The Milwaukee Bucks are going to have a hilarious roster next season. Tyler Herro! Myles Turner! Kevin Porter Jr.! Caris LeVert! Kyle fuckin' Kuzma! To assemble this Jaywalkers' Row of contributors, while also affording all of the non-corporeal essence of Damian Lillard that can be purchased with $22 million, takes some serious finagling. So much finagling, apparently, that it draws the concerned attention of the league's front office: According to a report from ESPN's Shams Charania, the Bucks are currently being investigated by the NBA for bizarre spending behavior.
At issue is the deal made between the Bucks and free-agent guard Gary Trent Jr., who over the weekend agreed to a new four-year contract worth $64 million. Just in math terms, there is nothing extreme about the deal. The veteran minimum for a player who, like Trent, has played eight seasons in the NBA, is about $6.7 million. The maximum, for which Trent is not eligible, is more than $57 million. The non-taxpayer mid-level exception for the upcoming season—a carve-out for teams over the salary cap but under the luxury tax threshold, like the Bucks—is right about $16 million. Trent's new contract escalates season by season, and for the upcoming season will pay him a little over $14 million, per Spotrac. In NBA terms, a $16 million annual salary is not an eye-popping commitment.
But in Gary Trent Jr. terms, a $16 million annual salary is, uhh, quite a lot. Meaning no more than the usual disrespect, Trent is just a guy, a streaky if hyper-willing shooter who does precisely nothing else of consequence on an NBA floor. He has played two seasons with the Bucks, and over that span was broadly awful. Last season he averaged 8.1 points per game, mostly as a reserve, and the Bucks were hopelessly overmatched during his minutes, worse by net rating by more than nine points per 100 possessions. The Bucks were hoping that Trent could keep them spaced and firing around Giannis Antetokounmpo, but Antetokounmpo's injuries plus the team's rapidly souring vibes ruined each of Milwaukee's last two campaigns, and now Giannis is in Miami and the team is a shambles.

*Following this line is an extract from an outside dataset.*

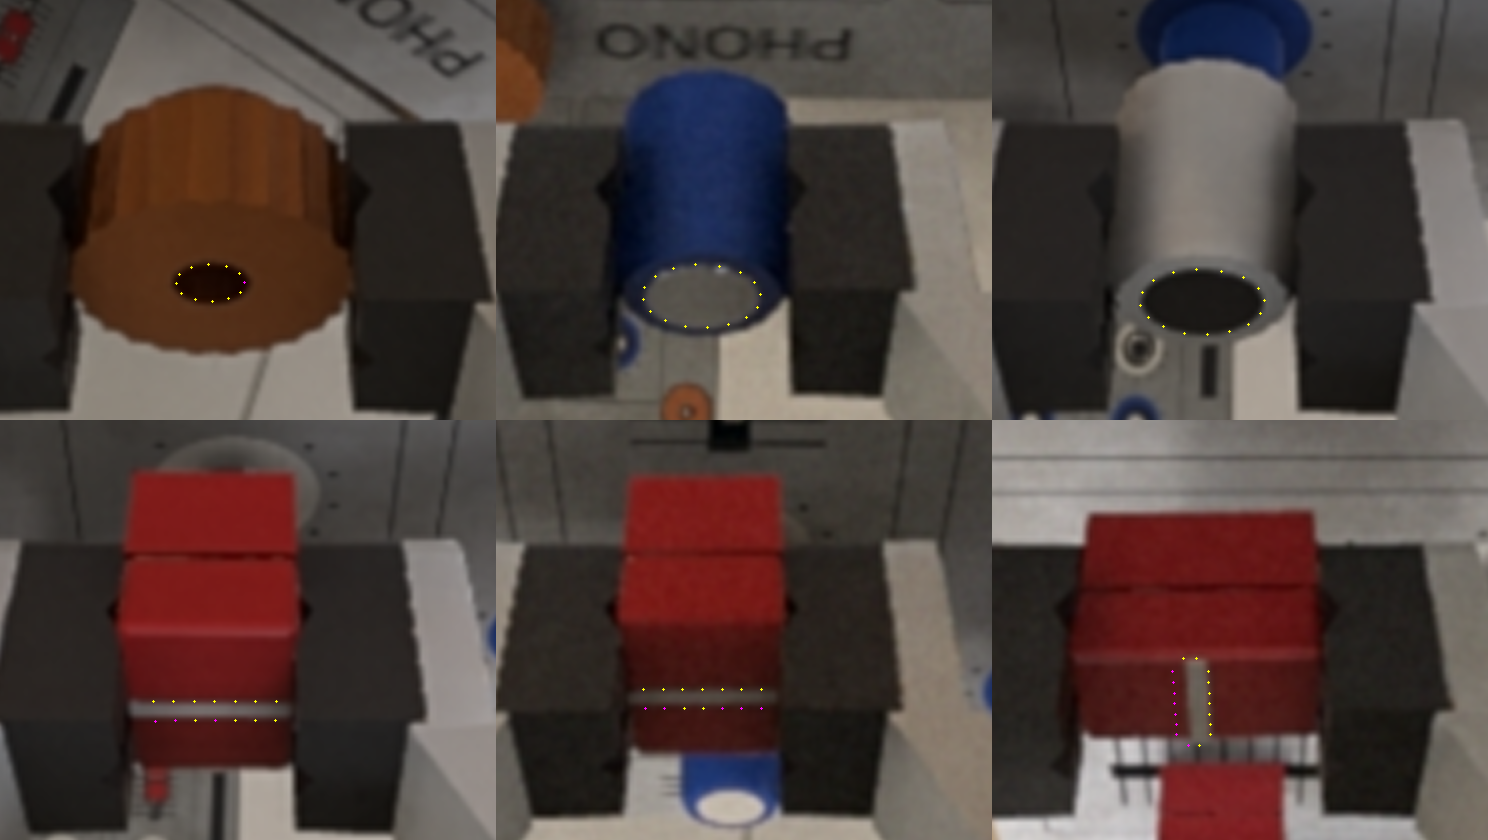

You would not expect a team getting out of the Antetokounmpo business to bother spending $64 million on what is almost certainly the final third of the career of Gary Trent Jr. The decision to lavish a long-term deal on a ho-hum seventh man is made all the more curious by history: Trent joined the Bucks in 2024 on a veteran minimum contract worth just over $2 million, a striking pay cut for an in-his-prime veteran who'd just played out a three-year deal with an average annual salary of more than $17 million. Probably there were those who thought this was an appropriate correction for someone who tends to drive his team's fans absolutely crazy. Trent broadly overperformed his meager salary, posting 11 points per game that regular season as a heavy-use third guard, albeit for a deeply frustrating disappointment of a Bucks squad. Instead of cashing in with a bigger deal in free agency, Trent reupped with the Bucks on another near-minimum deal, this time a two-year contract with a player option on the second one.
The Bucks were awful last season, Trent was much worse, and the team subsequently dealt away the greatest player in franchise history, definitively closing their period of near-contention. Why all of a sudden do the Bucks consider this skittering gunner approximately five times as valuable as he was to a would-be contender? That is the question being asked by the NBA's investigators. Of course, everyone knows the answer, or at least shares the same impression: Trent's below-market deals for his first two years in Milwaukee were a favor to help fortify an otherwise cash-strapped franchise making a desperate push into contention during the suddenly numbered Days of Giannis. And Trent's new, hilariously above-market long-term deal is the Bucks returning that favor. The NBA has a word for that, and it is circumvention: Trent in effect was given a six-year, $70 million contract, split up into two minimum deals and one mid-level exception.
You have to hand it to the Bucks, who are so incredibly clever that they have outsmarted even themselves: They squeezed a replacement-grade bench guy onto one of the era's least enjoyable squads, won nothing, and now for their hard work they get four years of gilded Gary Trent Jr. on a team going absolutely nowhere. The NBA should drop the investigation immediately—that plus Kyle Kuzma is punishment enough. Unless the Bucks really want $64 million worth of Gary Trent Jr., in which case someone should stage an intervention.